The second wave of the COVID-19 pandemic confirms the deficiency of its control in Spain; and evidences its impact in the Spanish society, economy, and health. The wave is creating disappointment, damage, demoralisation and tension throughout the Spanish citizenship. The prestige and legitimacy that doctors and other health professionals’ held before the pandemia might be followed with some consequences on service of overcoming this deep and complex crisis that we are facing. A common strategy is required, and everyone must contribute to its achievement. However, there are several barriers that should be overwhelmed: knowledge gaps, imperfect institutional frameworks, a tense political climate, and an unstable and inconsistent social awareness and behaviour.
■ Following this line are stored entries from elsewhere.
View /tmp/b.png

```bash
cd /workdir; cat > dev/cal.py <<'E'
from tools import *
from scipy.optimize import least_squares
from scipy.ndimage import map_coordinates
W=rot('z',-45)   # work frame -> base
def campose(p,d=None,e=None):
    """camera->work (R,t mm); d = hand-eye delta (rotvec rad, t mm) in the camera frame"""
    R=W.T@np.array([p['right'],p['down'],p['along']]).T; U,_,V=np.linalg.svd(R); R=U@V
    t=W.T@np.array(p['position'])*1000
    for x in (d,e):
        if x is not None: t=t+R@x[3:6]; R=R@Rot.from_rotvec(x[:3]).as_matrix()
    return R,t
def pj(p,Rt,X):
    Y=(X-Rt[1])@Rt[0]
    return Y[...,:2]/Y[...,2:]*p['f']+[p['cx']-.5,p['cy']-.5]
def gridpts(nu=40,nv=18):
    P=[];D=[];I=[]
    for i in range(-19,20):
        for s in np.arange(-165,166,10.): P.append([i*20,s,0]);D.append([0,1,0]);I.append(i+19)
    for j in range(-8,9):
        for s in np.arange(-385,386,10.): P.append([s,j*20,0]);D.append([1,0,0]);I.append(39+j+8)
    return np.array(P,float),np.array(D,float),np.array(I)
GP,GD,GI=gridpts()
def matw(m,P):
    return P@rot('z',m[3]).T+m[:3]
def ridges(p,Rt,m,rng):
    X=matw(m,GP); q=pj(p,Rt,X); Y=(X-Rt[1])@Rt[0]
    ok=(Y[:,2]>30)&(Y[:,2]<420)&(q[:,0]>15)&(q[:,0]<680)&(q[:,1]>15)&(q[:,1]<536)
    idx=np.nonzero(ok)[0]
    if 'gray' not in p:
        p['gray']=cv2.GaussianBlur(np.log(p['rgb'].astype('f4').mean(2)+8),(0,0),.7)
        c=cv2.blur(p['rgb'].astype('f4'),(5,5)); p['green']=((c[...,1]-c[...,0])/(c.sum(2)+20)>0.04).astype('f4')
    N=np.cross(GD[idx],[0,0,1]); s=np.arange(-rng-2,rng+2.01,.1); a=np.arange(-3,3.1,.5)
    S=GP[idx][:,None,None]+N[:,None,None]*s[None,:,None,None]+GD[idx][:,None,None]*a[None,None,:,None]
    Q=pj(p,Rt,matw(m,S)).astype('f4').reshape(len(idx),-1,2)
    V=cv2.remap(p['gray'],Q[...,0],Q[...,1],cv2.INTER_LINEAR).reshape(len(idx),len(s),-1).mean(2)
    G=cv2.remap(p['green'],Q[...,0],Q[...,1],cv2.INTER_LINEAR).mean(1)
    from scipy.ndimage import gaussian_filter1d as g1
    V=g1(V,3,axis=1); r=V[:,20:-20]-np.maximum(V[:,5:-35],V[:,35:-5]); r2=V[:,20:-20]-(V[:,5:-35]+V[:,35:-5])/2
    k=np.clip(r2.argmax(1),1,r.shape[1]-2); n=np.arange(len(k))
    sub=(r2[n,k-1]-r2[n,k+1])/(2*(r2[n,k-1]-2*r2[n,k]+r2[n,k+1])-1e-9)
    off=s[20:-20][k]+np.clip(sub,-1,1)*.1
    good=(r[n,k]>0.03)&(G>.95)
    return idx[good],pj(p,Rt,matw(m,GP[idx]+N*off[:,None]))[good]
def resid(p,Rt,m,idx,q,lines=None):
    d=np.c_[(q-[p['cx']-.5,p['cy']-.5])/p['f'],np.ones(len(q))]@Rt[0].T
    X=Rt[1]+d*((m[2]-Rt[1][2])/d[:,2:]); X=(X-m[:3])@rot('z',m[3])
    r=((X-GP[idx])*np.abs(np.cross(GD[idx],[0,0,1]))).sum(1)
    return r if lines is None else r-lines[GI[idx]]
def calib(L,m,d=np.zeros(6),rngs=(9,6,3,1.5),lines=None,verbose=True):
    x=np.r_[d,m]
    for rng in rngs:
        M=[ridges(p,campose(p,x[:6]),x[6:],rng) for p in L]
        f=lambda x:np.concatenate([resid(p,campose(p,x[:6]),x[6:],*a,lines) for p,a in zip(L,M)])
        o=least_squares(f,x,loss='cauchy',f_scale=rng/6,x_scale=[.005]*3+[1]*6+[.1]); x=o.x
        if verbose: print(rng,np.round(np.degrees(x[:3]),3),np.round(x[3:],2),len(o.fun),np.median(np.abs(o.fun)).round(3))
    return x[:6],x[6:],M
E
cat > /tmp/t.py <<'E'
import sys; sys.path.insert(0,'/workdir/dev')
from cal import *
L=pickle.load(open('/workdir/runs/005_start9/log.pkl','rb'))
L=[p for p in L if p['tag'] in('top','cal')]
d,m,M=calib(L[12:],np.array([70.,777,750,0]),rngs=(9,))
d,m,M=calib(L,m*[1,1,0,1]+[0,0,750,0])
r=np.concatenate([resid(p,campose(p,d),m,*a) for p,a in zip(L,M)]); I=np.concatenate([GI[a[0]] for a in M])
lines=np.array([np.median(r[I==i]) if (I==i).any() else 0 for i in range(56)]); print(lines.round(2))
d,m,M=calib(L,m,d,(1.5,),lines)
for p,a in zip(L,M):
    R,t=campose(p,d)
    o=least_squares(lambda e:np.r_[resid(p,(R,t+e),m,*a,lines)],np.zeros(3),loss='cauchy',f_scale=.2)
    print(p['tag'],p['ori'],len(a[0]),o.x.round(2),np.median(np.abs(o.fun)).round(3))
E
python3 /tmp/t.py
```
In the health system, this second wave has been appeared when consequences of previous one had not been mended yet: Primary Healthcare has been surpassed in many places due to community transmission; hospitals are also losing their capacity to treat non-COVID patients. Health staff have lost trust or motivation, and the health care system buckles. It is possible that the National Health System will not emerge unscathed from the pandemic, unless many things will be approach quickly, to change the current situation.

The strengthening of Public Health has been uneven and somewhat disheartening; the exit from confinement has plunged into a summer lethargy many necessary initiatives to the reinforcement of healthcare services. There is no reliable information on contact tracers’ activity the ability to trace transmission chains seems to be limited, although it differs between the Autonomous Communities.

The increased availability and types of diagnostic tests are good news; but not their frequent misuse to perform screening programmes for general population promoted by political authorities due to misinformation or image campaigns. Only the appropriate use of testing for SARS-CoV-2 based on prior clinical or public health judgement, they become effective instruments to combat COVID-19.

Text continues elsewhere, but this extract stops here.